A novel signature derived from metabolism-related genes GPT and SMS to predict prognosis of laryngeal squamous cell carcinoma.

BACKGROUND

A growing body of evidence has suggested the involvement of metabolism in the occurrence and development of tumors. But the link between metabolism and laryngeal squamous cell carcinoma (LSCC) has rarely been reported. This study seeks to understand and explain the role of metabolic biomarkers in predicting the prognosis of LSCC.

METHODS

We identified the differentially expressed metabolism-related genes (MRGs) through RNA-seq data of The Cancer Genome Atlas (TCGA) and Gene set enrichment analysis (GSEA). After the screening of protein-protein interaction (PPI), hub MRGs were analyzed by least absolute shrinkage and selection operator (LASSO) and Cox regression analyses to construct a prognostic signature. Kaplan-Meier survival analysis and the receiver operating characteristic (ROC) was applied to verify the effectiveness of the prognostic signature in four cohorts (TCGA cohort, GSE27020 cohort, TCGA-sub1 cohort and TCGA-sub2 cohort). The expressions of the hub MRGs in LSCC cell lines and clinical samples were verified by quantitative reverse transcriptase PCR (qRT-PCR). The immunofluorescence staining of the tissue microarray (TMA) was carried out to further verify the reliability and validity of the prognostic signature. Cox regression analysis was then used to screen for independent prognostic factors of LSCC and a nomogram was constructed based on the results.

RESULTS

Among the 180 differentially expressed MRGs, 14 prognostic MRGs were identified.

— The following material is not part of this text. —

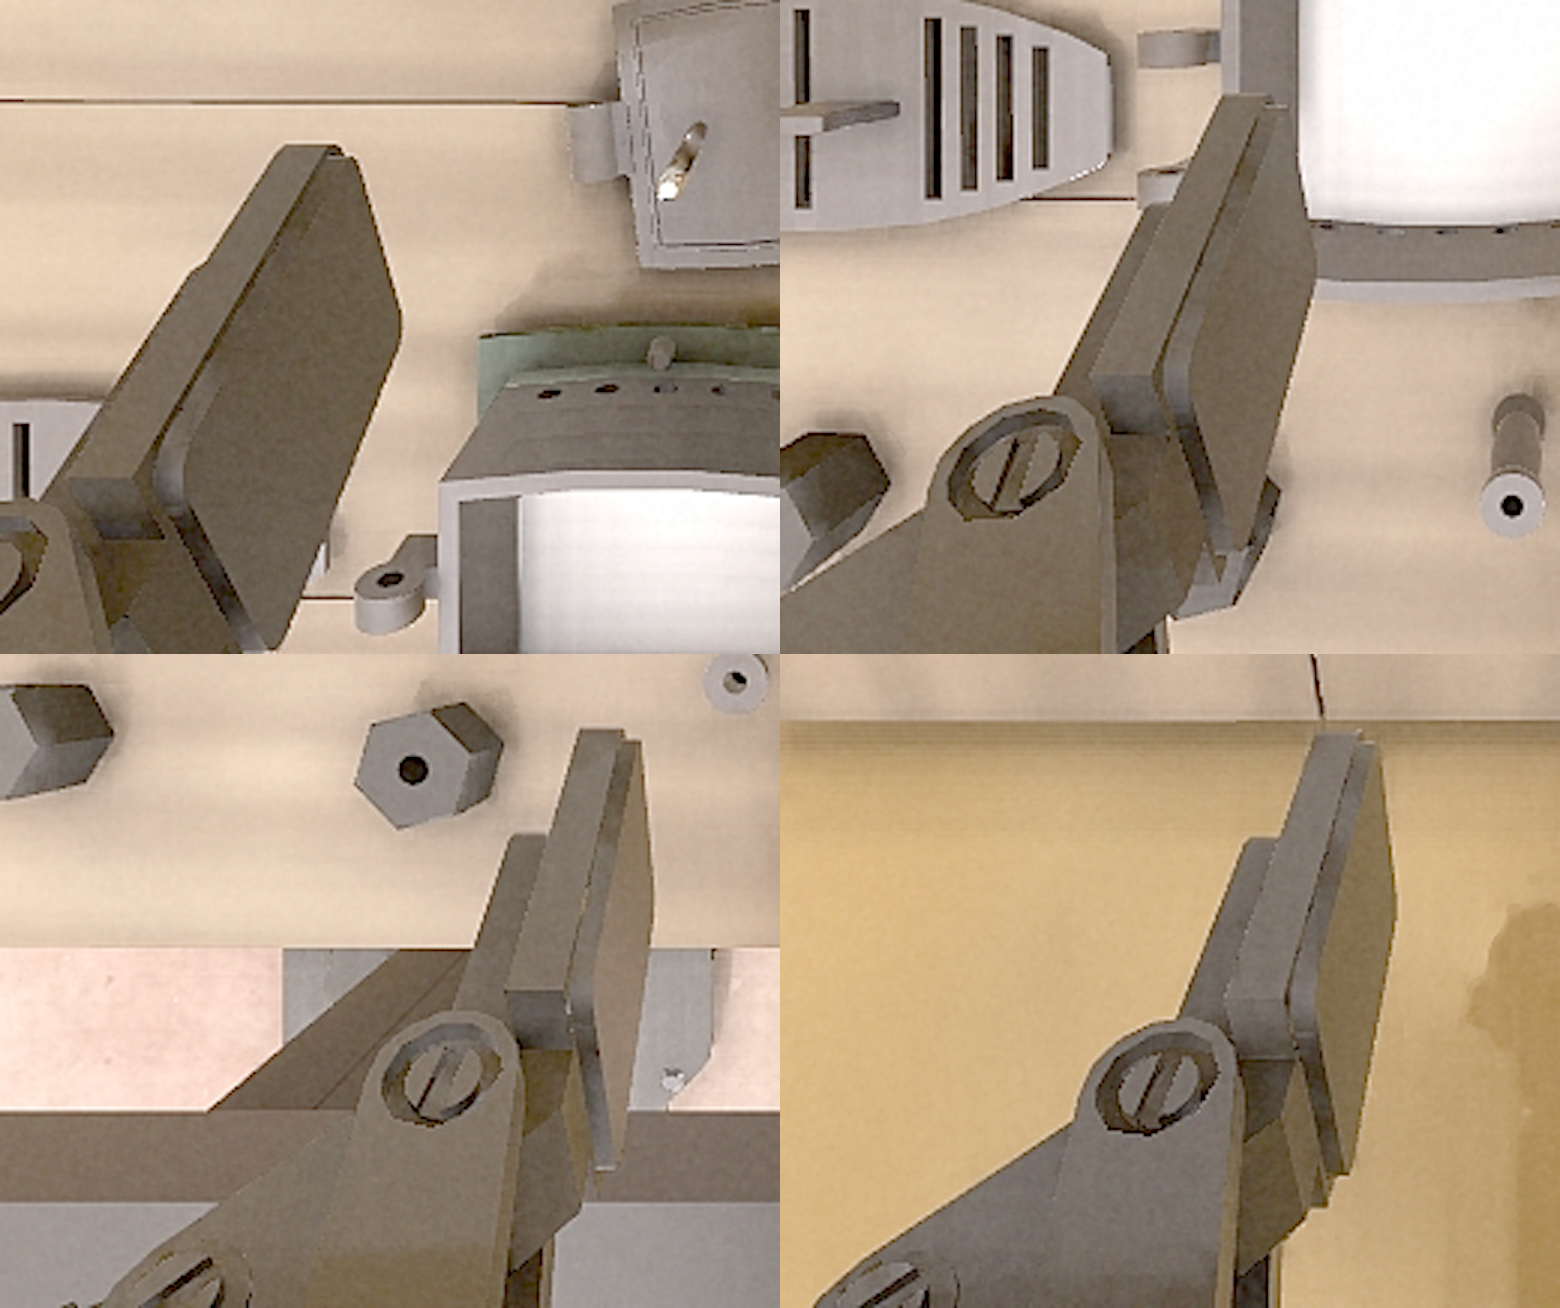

A prognostic signature based on two MRGs (GPT and SMS) was then constructed and verified via internal and external validation cohorts. Compared to the adjacent normal tissues, SMS expression was higher while GPT expression was lower in LSCC tissues, indicating poorer outcomes. The prognostic signature was proven as an independent risk factor for LSCC in both internal and external validation cohorts. A nomogram based on these results was developed for clinical application.

CONCLUSIONS

Differentially expressed MRGs were found and proven to be related to the prognosis of LSCC. We constructed a novel prognostic signature based on MRGs in LSCC for the first time and verified it via different cohorts from both databases and clinical samples. A nomogram based on this prognostic signature was developed.